Alih-alih membiarkan emosi kemarahan berubah menjadi tindakan berdosa, kita harus baik dan penuh belas kasihan, dan mengampuni orang lain, sama seperti Allah mengampuni Anda karena Kristus (Efesus 4:32, CEV). Itu semua adalah bagian dari diri baru, diciptakan untuk menjadi seperti Allah dalam kebenaran dan kekudusan yang sejati (ayat 24). Salah satu kuasa yang diberikan Roh Kudus kepada orang percaya setelah transformasi rohani mereka melalui iman kepada Yesus Kristus adalah pengendalian diri (lihat Galatia 5:22-23). Kita perlu meminta Tuhan untuk memenuhi kita dengan Roh-Nya ketika kita menjadi marah; pengendalian diri akan menjadi hasil supernatural.

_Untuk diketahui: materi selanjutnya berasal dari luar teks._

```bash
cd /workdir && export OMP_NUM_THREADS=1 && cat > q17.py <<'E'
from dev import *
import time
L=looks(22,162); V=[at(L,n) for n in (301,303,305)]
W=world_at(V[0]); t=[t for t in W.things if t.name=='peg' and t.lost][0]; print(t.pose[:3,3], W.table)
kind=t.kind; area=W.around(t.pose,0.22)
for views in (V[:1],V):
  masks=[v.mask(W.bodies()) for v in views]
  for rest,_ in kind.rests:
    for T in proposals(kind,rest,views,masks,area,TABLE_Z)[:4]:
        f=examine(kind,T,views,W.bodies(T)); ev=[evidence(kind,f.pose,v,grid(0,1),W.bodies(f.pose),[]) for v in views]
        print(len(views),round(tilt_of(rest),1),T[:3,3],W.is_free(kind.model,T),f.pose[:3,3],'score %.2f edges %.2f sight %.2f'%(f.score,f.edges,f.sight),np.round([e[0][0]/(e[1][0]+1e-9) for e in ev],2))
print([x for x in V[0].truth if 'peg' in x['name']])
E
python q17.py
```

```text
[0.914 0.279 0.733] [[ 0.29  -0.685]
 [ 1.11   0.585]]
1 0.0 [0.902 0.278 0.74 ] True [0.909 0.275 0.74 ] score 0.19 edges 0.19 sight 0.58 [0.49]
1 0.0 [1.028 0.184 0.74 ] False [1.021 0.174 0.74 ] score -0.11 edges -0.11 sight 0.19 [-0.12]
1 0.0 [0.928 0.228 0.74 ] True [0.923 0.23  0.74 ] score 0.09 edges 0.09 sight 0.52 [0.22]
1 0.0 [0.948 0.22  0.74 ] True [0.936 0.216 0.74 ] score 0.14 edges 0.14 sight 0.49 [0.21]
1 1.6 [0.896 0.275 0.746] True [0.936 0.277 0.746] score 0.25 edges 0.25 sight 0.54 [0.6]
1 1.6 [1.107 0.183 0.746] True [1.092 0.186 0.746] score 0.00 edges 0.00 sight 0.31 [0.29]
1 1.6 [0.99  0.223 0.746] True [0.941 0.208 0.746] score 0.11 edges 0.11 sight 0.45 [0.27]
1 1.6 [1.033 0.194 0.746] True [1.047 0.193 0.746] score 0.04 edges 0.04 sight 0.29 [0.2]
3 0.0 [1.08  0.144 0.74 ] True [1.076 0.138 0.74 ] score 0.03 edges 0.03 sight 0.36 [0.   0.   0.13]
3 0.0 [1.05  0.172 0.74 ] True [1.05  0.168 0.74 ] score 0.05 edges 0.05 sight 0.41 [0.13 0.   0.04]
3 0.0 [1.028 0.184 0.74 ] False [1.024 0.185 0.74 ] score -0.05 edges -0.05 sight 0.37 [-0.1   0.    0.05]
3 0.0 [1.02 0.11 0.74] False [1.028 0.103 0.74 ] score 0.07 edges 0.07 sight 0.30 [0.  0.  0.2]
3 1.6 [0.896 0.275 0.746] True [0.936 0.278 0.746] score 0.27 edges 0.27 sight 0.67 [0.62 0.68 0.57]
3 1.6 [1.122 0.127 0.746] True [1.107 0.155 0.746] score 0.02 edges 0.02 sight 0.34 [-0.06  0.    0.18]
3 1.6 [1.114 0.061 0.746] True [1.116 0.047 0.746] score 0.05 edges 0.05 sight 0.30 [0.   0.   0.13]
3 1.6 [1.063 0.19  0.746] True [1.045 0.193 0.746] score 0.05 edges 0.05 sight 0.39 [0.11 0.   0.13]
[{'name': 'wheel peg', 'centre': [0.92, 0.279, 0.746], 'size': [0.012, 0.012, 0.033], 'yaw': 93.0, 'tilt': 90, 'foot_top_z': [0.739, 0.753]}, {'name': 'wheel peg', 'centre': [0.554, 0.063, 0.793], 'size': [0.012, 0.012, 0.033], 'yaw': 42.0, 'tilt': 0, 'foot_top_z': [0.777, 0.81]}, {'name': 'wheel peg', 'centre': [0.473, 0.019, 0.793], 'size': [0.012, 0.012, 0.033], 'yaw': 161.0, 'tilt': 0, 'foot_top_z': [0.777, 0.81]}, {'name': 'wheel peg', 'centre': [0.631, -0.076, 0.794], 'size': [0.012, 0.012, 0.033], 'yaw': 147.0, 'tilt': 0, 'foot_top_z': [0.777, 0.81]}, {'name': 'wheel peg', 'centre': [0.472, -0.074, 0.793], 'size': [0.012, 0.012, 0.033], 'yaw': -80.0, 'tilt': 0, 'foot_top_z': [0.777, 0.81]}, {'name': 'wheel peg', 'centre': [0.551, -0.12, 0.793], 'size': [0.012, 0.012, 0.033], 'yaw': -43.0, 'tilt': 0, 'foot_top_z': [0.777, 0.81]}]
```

Kita semua terkadang membiarkan kemarahan kita menguasai diri kita. Ketika kita dianiaya atau merasa dirugikan secara tidak adil, kita tentu ingin membalas atau memperbaiki masalah dengan cara tercepat. Tetapi ketika respons kami melibatkan kemarahan, kemarahan, kata-kata kasar, dan fitnah (Efesus 4:31, NLT), kami telah melewati batas. Kita telah berdosa dalam kemarahan kita dan memberi iblis pijakan. Terkadang, lama setelah kita harus move on, kita memendam keinginan untuk mengunjungi kembali luka dan menyimpan amarah. Ini hanya mengarah pada kepahitan. Kita harus menyerah kepada Roh Kudus dan percaya pada kuasa-Nya untuk mengatasi dosa seperti itu.
Salomo dalam kebijaksanaannya memiliki beberapa hal praktis untuk dikatakan tentang bagaimana menangani kemarahan:
Orang yang lambat marah memiliki pengertian yang besar, tetapi orang yang impulsif meninggikan kebodohan (Amsal 14:29, NKJV).
Jawaban yang lembut meredakan amarah, tetapi perkataan yang kasar membangkitkan amarah (Amsal 15:1).
Orang yang pemarah menimbulkan konflik, tetapi orang yang lambat marah meredakan perselisihan (Amsal 15:18, CSB).
Siapa lambat marah lebih baik dari pada orang perkasa, dan siapa menguasai jiwanya dari pada siapa merebut kota (Amsal 16:32).